Recours pour la démocratie, je ne crois pas. Les armées occupent simplement un vide laissé par les institutions de contre-pouvoir : parlement, cour constitutionnelle, système judiciaire, médias, société civile. Quasiment tous les membres de ces institutions et corps font allégeance pour obtenir grâce, faveurs et argent. Être du bon côté : celui des privilégiés face à l’immense majorité des laissés pour compte. L’armée avec le sens de l’opportunité ne fait qu’entrer dans une brèche ouverte par l’irresponsabilité des élites, y compris militaires.
Et pour finir, le président Alpha Condé et d’autres ont souvent cité l’Allemagne de Merkel comme modèle de démocratie « sans alternance », est-ce que vous avez un avis sur ce débat ?

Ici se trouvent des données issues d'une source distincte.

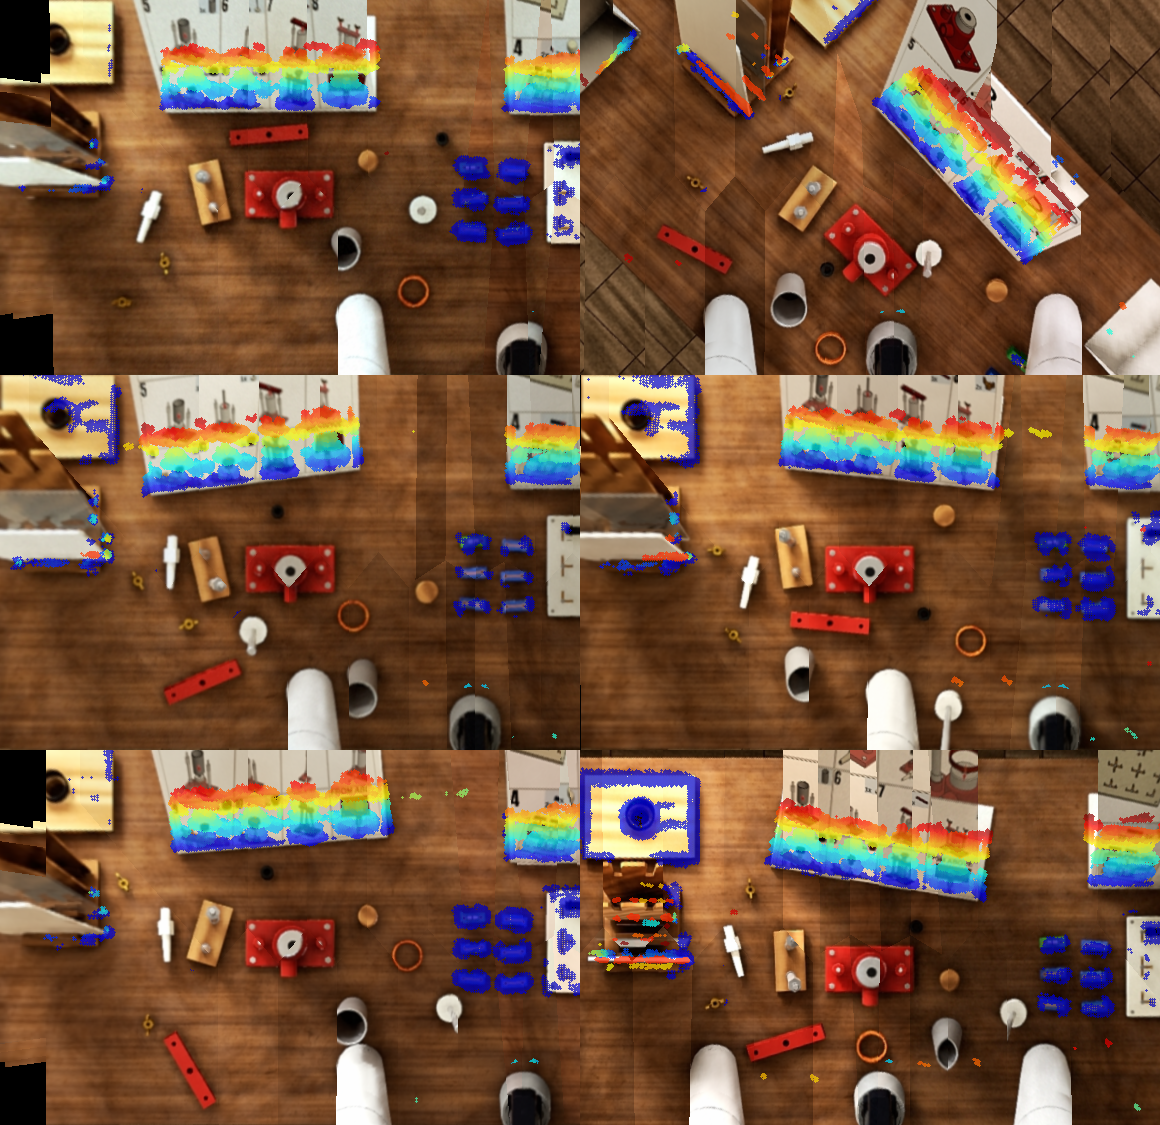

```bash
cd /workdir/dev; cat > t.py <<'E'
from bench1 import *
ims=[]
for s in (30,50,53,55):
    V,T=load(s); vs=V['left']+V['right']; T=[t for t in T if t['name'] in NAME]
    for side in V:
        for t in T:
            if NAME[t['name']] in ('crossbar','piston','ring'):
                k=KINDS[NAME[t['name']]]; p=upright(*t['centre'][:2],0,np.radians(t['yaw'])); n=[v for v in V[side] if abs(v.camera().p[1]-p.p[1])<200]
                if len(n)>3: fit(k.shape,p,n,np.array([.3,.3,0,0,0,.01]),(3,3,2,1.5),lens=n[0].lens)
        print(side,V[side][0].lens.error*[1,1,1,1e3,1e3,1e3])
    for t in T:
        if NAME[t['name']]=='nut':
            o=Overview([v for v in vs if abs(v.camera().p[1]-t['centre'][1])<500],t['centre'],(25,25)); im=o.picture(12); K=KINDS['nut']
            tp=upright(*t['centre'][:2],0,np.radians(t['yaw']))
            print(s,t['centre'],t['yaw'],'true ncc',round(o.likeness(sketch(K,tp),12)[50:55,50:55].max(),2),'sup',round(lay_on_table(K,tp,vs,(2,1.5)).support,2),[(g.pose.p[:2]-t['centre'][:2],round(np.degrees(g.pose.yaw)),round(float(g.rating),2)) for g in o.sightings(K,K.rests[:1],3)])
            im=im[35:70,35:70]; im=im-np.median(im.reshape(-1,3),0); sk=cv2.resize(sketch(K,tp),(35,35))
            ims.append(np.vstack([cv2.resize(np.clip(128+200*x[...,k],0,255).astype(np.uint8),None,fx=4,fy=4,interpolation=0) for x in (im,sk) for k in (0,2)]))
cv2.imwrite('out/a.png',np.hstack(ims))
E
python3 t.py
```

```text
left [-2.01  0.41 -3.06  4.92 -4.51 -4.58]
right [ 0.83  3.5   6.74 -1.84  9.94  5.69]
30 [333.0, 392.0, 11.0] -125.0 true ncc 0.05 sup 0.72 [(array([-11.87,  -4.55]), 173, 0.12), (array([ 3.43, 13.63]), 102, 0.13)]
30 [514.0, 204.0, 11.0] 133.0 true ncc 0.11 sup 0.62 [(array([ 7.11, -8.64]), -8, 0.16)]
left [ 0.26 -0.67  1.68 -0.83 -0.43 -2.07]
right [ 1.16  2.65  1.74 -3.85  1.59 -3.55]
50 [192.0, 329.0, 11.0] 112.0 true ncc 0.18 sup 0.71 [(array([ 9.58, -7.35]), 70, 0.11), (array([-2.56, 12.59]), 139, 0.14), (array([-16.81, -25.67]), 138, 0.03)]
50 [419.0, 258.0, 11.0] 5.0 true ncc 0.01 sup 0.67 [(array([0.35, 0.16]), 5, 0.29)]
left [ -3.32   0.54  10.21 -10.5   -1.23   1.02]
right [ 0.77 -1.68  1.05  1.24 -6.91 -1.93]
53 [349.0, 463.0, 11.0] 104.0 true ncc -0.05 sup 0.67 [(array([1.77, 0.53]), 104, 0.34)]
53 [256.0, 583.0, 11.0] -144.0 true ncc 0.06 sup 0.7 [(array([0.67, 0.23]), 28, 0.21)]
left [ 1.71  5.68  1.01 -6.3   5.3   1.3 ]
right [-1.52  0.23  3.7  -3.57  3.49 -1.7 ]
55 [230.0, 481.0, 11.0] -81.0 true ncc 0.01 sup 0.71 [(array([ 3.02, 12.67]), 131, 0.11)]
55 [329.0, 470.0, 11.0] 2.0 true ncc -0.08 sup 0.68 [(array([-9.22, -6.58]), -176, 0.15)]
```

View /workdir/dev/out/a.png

C’est un faux-fuyant. Comparaison n’est pas raison. Le chancelier, chef du gouvernement en Allemagne, n’a aucun moyen d’exercer un pouvoir personnel, de patrimonialiser le pouvoir exécutif qui est l’émanation d’une majorité obtenue dans les urnes par un parti aux élections législatives ou négociée dans un contrat de gouvernement entre partis politiques.
De plus, la chancelière Merkel qui quitte ses fonctions ce mois a été remarquable de modestie, de compétence et de rigueur au service de son pays et de l’Europe. La plupart des Guinéens et des Africains que je croise, et moi compris, ont un avis contraire sur Alpha Condé.
* Oswald Padonou est un haut fonctionnaire béninois, docteur en sciences politiques, également directeur de Programme à l’École nationale supérieure des armées (Ensa) au Bénin et président de l’Association béninoise d’études stratégiques et de sécurité (Abess). Il intervient régulièrement dans les universités et écoles militaires supérieures en Afrique de l’Ouest.